Is there currently a problem of net neutrality and the openness of the internet in Europe? If so, illustrate with concrete examples. Where are the bottlenecks, if any? Is the problem such that it cannot be solved by the existing degree of competition in fixed and mobile access markets?
How might problems arise in future? Could these emerge in other parts of the internet value chain? What would the causes be?
Is the regulatory framework capable of dealing with the issues identified, including in relation to monitoring/assessment and subsequent enforcement?
To what extent is traffic management necessary from an operators' point of view? How is it carried out in practice? What technologies are used to carry out such traffic management?
To what extent will net neutrality concerns be allayed by the provision of transparent information to end users, which distinguishes between managed services on the one hand and services offering access to the public internet on a 'best efforts' basis, on the other?
Should the principles governing traffic management be the same for fixed and mobile networks?
What other forms of prioritisation are taking place?
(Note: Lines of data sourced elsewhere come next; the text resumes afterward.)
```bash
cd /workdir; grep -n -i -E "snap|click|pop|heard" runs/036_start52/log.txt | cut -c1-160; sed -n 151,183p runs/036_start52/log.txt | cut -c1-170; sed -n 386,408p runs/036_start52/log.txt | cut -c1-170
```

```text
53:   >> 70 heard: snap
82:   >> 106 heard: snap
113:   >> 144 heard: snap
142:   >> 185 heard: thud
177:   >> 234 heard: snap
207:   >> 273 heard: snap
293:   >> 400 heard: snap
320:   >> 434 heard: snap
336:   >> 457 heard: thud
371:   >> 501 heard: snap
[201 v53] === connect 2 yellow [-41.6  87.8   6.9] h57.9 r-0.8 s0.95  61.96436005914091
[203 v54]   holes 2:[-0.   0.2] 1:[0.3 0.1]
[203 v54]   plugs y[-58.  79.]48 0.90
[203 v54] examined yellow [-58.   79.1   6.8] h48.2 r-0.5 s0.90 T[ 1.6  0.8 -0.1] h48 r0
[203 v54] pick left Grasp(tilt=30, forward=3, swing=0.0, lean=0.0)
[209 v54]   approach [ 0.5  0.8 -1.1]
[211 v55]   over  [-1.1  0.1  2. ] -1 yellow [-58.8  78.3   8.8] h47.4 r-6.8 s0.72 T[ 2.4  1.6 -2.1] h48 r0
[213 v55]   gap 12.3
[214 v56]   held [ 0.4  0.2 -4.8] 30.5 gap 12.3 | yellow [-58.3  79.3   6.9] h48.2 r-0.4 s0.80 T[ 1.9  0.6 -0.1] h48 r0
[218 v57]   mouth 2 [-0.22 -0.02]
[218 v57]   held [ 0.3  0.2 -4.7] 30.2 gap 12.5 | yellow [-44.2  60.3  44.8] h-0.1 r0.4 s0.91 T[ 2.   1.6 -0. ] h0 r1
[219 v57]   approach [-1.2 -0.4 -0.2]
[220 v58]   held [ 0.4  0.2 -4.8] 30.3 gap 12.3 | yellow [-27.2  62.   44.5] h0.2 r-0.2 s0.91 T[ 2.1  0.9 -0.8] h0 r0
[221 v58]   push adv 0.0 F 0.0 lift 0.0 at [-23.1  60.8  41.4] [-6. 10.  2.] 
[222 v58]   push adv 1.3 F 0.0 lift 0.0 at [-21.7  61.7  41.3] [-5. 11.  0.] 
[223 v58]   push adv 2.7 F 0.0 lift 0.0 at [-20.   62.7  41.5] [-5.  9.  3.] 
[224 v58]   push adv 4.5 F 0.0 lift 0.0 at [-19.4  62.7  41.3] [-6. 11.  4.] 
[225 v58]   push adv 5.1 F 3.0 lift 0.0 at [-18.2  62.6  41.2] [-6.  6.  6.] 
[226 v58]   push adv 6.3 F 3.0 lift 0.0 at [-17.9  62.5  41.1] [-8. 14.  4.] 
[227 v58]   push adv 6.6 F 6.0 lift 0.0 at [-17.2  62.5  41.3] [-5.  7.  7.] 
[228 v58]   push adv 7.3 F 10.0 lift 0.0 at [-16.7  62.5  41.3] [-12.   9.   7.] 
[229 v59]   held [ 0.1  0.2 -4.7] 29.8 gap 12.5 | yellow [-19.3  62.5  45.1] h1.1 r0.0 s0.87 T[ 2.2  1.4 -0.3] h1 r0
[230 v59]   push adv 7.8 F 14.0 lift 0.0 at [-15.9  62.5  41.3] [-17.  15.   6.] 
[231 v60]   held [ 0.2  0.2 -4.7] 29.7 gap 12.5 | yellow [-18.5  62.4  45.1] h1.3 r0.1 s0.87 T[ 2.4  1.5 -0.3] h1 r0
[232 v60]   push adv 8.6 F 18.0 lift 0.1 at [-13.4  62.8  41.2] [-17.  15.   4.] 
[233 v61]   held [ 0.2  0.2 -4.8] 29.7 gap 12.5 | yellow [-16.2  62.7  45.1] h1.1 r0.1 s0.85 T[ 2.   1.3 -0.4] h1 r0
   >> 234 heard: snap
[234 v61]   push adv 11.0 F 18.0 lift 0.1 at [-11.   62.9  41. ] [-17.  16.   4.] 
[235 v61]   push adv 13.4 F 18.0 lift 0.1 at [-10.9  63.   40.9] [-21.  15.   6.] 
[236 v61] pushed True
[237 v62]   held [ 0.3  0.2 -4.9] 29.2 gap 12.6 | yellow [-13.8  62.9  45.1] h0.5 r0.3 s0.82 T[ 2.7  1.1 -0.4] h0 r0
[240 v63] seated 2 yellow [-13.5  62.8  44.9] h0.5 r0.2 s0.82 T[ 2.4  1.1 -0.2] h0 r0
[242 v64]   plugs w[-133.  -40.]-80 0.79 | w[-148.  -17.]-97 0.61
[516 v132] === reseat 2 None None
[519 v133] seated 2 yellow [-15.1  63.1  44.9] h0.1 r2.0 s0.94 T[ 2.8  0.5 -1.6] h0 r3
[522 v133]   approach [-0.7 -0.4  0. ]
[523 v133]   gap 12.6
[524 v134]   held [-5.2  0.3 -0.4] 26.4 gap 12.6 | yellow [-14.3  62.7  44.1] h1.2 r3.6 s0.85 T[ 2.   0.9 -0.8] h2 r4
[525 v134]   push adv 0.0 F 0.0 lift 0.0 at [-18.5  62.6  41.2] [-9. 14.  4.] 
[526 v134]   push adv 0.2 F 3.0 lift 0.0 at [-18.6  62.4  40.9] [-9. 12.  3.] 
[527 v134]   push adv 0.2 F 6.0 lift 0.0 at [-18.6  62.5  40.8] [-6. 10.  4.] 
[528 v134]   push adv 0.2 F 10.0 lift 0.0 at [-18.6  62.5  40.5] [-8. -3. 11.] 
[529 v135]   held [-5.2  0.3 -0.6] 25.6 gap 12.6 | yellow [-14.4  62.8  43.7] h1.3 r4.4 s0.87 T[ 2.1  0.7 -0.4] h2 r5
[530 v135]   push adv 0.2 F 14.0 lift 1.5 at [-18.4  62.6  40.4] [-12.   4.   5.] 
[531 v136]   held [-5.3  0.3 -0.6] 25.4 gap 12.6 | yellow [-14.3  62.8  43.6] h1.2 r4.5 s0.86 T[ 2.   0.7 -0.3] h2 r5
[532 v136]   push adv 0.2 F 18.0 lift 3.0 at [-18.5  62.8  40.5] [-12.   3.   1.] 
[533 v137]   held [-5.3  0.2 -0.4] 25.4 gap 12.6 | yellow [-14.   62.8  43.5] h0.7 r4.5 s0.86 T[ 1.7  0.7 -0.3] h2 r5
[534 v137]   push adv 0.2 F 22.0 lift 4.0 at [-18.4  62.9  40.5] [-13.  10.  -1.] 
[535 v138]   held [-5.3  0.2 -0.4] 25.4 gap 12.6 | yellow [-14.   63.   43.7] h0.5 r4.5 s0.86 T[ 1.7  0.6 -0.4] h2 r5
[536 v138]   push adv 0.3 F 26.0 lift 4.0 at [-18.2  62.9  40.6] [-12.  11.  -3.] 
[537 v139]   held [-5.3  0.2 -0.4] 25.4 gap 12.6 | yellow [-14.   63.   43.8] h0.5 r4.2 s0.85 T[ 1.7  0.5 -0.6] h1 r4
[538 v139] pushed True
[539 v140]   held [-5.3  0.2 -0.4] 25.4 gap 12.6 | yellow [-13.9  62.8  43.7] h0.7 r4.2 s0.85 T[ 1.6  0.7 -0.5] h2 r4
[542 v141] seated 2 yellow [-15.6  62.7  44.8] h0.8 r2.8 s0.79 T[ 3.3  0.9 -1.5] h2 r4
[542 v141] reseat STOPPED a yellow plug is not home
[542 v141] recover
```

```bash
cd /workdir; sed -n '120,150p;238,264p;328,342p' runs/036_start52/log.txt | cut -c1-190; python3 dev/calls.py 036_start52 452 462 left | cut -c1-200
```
Do content and application providers also try to prioritise their services? If so, how – and how does this prioritisation affect other players in the value chain?
In the case of managed services, should the same quality of service conditions and parameters be available to all content/application/online service providers which are in the same situation? May exclusive agreements between network operators and content/application/online service providers create problems for achieving that objective?
If the objective referred to in Question 8 is retained, are additional measures needed to achieve it? If so, should such measures have a voluntary nature (such as, for example, an industry code of conduct) or a regulatory one?
Are the commercial arrangements that currently govern the provision of access to the internet adequate, in order to ensure that the internet remains open and that infrastructure investment is maintained? If not, how should they change?
What instances could trigger intervention by national regulatory authorities in setting minimum quality of service requirements on an undertaking or undertakings providing public communications services?
How should quality of service requirements be determined, and how could they be monitored?
In the case where NRAs find it necessary to intervene to impose minimum quality of service requirements, what form should they take, and to what extent should there be co-operation between NRAs to arrive at a common approach?
What should transparency for consumers consist of? Should the standards currently applied be further improved?
Besides the traffic management issues discussed above, are there any other concerns affecting freedom of expression, media pluralism and cultural diversity on the internet? If so, what further measures would be needed to safeguard those values?
Respondents are invited to raise any other issues relating to net neutrality that they might want to address in this consultation.